The IR-induced DNA damage checkpoint is intact in BCKO cells. (A) Early-passage MEFs were serum starved for 96 h. Arrested cells were mock irradiated or gamma irradiated and then incubated in BrdU-containing complete medium. Cells were stained with PI and for BrdU and analyzed by flow cytometry 24 h later. The percent decreases in S-phase cells following irradiation are indicated. Differences between WT and BCKO cells were not significant (P = 0.2909) (B) WT and BCKO mice were mock irradiated (−IR) or gamma irradiated (+IR) with 10 Gy of IR and injected intraperitoneally with BrdU 2 h later. One hour after the BrdU injection, thymocytes were prepared and analyzed by flow cytometry. The percentages of S-phase cells are indicated. Standard deviations are shown as error bars along the y axis. (C) Radioresistant DNA synthesis was assessed 1 h after the exposure of early-passage MEFs to various doses of IR. Experiments were repeated four times.
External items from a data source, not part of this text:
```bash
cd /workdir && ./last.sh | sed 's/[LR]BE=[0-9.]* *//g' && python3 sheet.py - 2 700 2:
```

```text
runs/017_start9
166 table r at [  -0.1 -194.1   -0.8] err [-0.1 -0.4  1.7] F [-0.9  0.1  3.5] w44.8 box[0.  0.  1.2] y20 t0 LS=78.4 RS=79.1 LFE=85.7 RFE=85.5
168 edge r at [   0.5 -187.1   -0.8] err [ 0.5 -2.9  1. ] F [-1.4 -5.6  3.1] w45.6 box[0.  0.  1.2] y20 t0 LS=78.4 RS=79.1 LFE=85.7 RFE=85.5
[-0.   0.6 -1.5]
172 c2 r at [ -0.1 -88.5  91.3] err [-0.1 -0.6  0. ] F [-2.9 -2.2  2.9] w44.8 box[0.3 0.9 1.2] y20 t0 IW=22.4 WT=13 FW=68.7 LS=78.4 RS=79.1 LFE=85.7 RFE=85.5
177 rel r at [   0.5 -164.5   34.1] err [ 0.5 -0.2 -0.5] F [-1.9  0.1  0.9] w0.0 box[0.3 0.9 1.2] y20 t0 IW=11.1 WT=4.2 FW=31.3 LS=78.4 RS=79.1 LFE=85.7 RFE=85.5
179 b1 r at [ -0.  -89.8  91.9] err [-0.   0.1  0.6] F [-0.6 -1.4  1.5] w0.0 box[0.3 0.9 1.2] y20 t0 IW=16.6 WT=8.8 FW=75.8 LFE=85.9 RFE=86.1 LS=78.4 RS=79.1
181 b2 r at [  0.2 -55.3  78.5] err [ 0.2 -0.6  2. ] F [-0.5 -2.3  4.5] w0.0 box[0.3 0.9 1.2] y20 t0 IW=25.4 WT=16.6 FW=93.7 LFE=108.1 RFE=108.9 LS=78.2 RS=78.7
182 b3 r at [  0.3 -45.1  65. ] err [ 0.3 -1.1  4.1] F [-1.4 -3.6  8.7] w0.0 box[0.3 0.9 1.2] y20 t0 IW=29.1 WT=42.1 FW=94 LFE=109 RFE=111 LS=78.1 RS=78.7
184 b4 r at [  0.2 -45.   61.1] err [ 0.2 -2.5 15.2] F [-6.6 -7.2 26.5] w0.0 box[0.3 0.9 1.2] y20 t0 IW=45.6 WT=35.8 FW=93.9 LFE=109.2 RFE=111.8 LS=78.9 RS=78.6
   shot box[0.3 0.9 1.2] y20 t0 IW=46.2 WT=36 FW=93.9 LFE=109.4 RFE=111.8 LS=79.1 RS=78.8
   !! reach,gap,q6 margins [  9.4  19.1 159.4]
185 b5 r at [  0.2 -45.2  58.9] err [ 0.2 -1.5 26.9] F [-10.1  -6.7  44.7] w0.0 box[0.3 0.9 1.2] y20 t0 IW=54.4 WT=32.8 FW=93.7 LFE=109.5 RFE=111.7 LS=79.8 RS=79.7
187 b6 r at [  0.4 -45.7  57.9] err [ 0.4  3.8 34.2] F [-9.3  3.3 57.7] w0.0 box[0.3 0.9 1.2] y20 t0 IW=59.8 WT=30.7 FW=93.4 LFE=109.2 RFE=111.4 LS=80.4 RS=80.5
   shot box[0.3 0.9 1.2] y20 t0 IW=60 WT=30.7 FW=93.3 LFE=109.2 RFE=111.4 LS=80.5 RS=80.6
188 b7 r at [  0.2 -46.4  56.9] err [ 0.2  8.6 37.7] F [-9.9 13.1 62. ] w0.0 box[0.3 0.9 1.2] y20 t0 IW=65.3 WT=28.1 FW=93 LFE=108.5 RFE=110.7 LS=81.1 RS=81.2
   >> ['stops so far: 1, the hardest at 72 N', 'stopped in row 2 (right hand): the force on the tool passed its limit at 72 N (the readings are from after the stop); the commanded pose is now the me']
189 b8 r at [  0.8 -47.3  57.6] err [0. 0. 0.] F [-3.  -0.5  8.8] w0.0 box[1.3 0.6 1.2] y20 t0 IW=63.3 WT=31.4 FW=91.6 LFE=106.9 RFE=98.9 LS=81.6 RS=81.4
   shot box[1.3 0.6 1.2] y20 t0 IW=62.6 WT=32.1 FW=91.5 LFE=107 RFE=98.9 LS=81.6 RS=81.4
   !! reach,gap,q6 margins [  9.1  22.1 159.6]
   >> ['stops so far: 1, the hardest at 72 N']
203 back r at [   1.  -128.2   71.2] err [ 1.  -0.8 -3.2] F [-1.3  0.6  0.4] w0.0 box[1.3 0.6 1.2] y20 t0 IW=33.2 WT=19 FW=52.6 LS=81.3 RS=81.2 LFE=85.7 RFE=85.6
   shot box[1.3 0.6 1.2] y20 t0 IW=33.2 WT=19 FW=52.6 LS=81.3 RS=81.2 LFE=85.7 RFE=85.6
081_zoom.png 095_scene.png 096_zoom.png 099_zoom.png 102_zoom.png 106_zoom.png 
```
Differences between WT and BCKO MEFs were not statistically different at any dose of IR (5 Gy [P = 0.9035], 10 Gy [P = 0.2095], and 20 Gy [P = 0.1333]). Standard deviations are shown as error bars along the y axis. (D) Early-passage MEFs were mock irradiated or gamma irradiated and incubated in nocodazole 40 min later. Cells were costained for DNA content and histone H3 phosphorylation (p) and were analyzed by flow cytometry 2 h after IR. The percentages of mitotic cells are indicated. The panels are representative results obtained using WT (n = 2) and BCKO (n = 3) MEFs.

FIG. 4.

Regulation of Cdc25A is normal in cells lacking Cdc25B and Cdc25C. (A) RNA isolated from WT and BCKO MEFs was processed for Northern blot analysis using probes specific for mCdc25A, mCdc25B, mCdc25C, neomycin phosphotransferase (Neo), and GAPDH. (B) GST-tagged mouse Cdc25 proteins purified from overproducing insect cells (7) were analyzed for reactivity with the mouse Cdc25A (a-Cdc25A) monoclonal antibody and GST (a-GST) antibody. (C) Lysates derived from early-passage WT and BCKO MEFs were analyzed for Cdc25A and β-catenin levels by Western blotting. (D) Asynchronous early-passage MEFs (A) were synchronized at the G₁/S border. G₁/S-arrested cells (0) were released from the block and processed for Western blotting and flow cytometry at the indicated time points. +, samples that were incubated with nocodazole at the time of release.